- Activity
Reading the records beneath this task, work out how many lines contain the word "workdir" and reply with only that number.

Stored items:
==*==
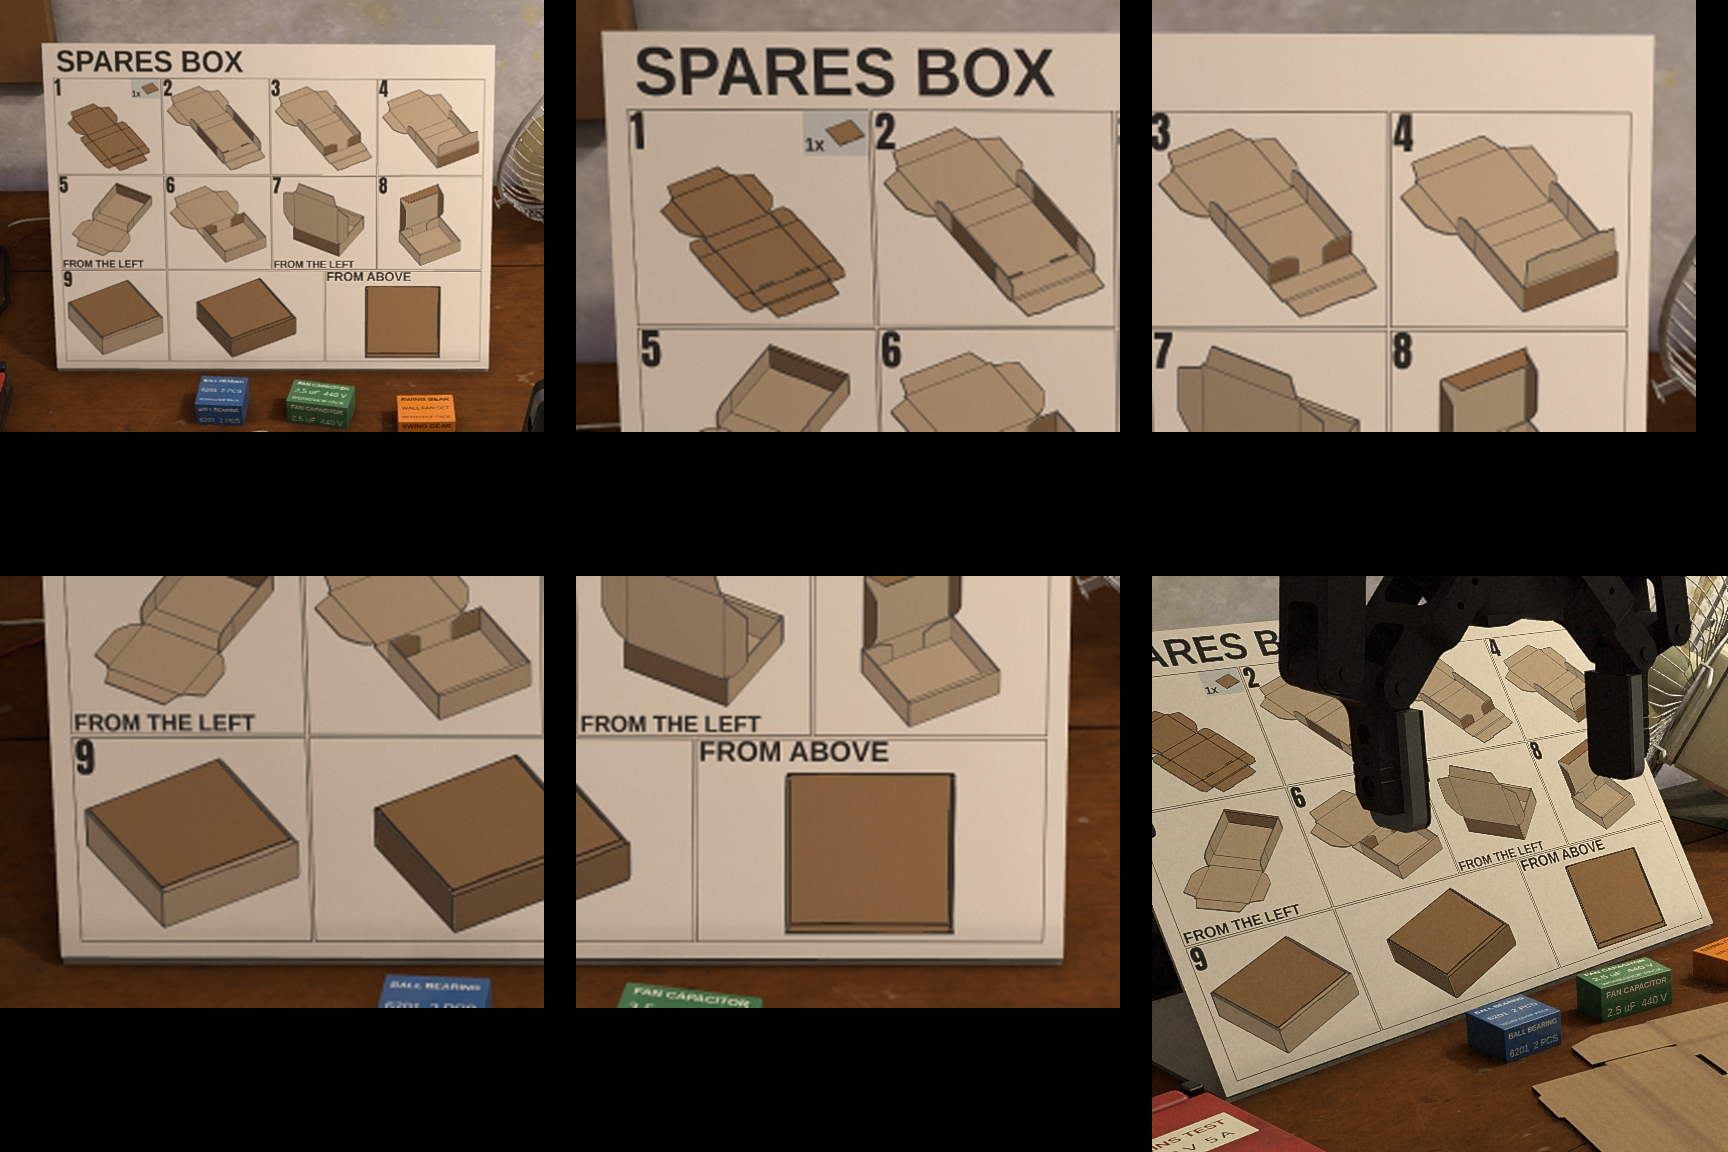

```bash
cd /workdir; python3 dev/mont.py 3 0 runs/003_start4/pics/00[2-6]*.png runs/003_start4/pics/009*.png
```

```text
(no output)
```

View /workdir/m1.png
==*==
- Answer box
2